Aims  We recently demonstrated that complement fragment C5a delays apoptosis of human neutrophils via induction of the phosphatidylinositol‐3 kinase (PI 3‐K) pathway. In the present study, we examined whether C5a modulates neutrophil survival through the extracellular signal‐regulated kinase (ERK) and Bad‐mediated signalling pathway.

Methods  Human neutrophils were isolated by percoll gradient and preincubated for 1 h with or without PD98059 (20 µM), a specific ERK inhibitor, followed by incubation with C5a (1 µg mL⁻¹) for 24 h. Apoptosis was quantified by flow cytometry, using propidium iodide nuclear staining. Extracellular signal‐regulated kinase downstream signalling events were evaluated by measuring the expression of cytosolic total and phosphorylated p44/p42 proteins, and Bad phosphorylation using immunoblot analyses.

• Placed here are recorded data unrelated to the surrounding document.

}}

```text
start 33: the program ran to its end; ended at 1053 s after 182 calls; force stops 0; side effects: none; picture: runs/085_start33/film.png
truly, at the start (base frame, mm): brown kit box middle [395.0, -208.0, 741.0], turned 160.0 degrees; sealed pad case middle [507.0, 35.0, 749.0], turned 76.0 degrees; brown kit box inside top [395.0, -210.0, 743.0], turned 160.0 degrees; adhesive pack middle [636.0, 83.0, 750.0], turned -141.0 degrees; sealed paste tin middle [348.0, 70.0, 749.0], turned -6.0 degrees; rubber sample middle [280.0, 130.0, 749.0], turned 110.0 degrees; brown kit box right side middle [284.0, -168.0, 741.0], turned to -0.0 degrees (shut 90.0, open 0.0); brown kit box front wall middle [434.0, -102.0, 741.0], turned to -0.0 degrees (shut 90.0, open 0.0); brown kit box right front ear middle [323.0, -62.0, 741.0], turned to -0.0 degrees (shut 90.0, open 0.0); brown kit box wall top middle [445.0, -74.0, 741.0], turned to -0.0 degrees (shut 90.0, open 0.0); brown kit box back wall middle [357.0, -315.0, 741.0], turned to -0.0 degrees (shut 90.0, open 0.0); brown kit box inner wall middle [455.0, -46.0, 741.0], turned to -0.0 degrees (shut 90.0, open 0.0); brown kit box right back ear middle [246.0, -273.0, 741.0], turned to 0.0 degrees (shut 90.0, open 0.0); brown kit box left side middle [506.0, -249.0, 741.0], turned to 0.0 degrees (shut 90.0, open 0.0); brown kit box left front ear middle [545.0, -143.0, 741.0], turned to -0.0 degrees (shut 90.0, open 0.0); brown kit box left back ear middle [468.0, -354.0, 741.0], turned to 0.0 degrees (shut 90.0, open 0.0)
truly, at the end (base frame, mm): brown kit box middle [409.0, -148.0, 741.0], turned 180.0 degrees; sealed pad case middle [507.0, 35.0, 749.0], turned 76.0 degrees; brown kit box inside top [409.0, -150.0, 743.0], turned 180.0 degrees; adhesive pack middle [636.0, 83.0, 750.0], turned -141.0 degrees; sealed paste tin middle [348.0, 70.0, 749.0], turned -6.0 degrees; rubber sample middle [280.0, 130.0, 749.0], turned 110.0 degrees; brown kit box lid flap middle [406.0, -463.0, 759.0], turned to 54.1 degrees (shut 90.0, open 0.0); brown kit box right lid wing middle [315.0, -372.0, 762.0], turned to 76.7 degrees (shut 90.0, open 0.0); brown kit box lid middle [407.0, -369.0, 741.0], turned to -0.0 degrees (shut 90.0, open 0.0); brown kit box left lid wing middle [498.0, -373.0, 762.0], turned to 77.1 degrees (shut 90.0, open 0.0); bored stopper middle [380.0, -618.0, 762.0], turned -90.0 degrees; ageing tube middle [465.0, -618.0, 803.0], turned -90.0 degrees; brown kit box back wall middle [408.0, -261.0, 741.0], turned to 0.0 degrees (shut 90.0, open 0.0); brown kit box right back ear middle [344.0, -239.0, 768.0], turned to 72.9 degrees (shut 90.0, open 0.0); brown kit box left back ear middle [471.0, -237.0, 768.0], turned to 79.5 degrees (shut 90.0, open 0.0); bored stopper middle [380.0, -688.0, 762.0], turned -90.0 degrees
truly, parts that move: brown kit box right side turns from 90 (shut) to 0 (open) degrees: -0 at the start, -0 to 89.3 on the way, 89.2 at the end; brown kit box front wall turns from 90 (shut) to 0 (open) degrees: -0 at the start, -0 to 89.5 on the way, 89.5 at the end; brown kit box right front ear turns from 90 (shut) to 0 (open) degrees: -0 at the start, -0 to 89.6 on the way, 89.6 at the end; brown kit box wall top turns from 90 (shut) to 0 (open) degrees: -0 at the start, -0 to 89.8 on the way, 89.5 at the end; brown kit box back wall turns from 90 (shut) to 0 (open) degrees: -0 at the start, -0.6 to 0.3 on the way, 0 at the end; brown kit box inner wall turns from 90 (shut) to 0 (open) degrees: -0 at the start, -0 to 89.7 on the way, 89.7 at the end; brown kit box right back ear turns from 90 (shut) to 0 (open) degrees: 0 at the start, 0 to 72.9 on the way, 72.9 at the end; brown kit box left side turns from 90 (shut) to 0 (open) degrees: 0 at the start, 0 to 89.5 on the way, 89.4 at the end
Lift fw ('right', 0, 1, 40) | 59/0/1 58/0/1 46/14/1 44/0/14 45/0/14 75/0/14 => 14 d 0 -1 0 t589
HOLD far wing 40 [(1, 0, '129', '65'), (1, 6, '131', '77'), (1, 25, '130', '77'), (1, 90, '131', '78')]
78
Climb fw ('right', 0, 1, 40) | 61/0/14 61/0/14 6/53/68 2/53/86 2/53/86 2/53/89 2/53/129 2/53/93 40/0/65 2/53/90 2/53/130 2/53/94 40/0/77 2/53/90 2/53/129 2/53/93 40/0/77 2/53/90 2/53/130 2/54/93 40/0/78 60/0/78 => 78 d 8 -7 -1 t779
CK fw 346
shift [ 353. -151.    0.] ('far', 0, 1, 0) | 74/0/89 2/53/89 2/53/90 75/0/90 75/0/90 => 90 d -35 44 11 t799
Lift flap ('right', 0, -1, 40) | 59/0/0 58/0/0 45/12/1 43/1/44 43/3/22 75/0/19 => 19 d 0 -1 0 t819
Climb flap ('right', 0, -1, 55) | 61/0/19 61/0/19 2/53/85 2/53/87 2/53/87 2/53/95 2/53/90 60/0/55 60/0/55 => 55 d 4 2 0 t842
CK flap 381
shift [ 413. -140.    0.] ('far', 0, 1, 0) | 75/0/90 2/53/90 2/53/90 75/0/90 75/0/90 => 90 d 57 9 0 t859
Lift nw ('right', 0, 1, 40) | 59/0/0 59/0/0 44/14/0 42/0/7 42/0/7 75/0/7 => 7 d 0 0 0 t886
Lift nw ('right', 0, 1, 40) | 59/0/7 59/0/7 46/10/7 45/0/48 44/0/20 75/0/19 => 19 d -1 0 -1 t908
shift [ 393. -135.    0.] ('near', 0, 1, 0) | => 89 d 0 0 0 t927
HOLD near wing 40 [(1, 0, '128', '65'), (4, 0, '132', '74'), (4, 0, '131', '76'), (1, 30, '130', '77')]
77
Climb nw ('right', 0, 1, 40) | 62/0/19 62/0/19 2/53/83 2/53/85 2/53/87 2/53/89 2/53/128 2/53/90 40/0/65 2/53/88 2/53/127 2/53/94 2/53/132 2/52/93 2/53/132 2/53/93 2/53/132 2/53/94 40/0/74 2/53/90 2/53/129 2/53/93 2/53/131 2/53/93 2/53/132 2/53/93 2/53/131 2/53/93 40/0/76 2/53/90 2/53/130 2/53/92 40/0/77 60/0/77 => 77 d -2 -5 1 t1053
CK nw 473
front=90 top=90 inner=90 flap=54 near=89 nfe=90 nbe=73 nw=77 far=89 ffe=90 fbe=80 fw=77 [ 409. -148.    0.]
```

These time‐dependent analyses were performed over a brief exposure to C5a (0–30 min). Modulation of cytosolic caspase‐9 and caspase‐3 activity was measured by Western blot analyses.

Results  C5a inhibited neutrophil apoptosis (P = 0·04), which was abrogated in the presence of PD98059 (P = 0·04). Time‐dependent effect of C5a on p44/p42 phosphorylation was rapid, peaked at 5 min, and was abrogated by the ERK inhibitor (P = 0·04). In addition, brief stimulation of neutrophils with C5a induced phosphorylation of Bad, which was inhibited by the ERK inhibitor (P = 0·03). Further, C5a suppressed the proteolytic cleavage of caspase‐9 and caspase‐3, which was reversed by ERK inhibition. Finally, blockade of both the ERK (with PD98059) and PI 3‐K (with wortmannin) pathways did not induce additive inhibition of neutrophil apoptosis by C5a.

Conclusion  This study demonstrates that in addition to the PI 3‐K pathway, C5a also inhibits neutrophil apoptosis via an ERK‐signalling pathway, resulting in phosphorylation of Bad and blockade of proteolytic cleavage of caspases. The activation of this additional survival‐signalling pathway may be another important cellular mechanism that enhances neutrophil survival in inflammatory states.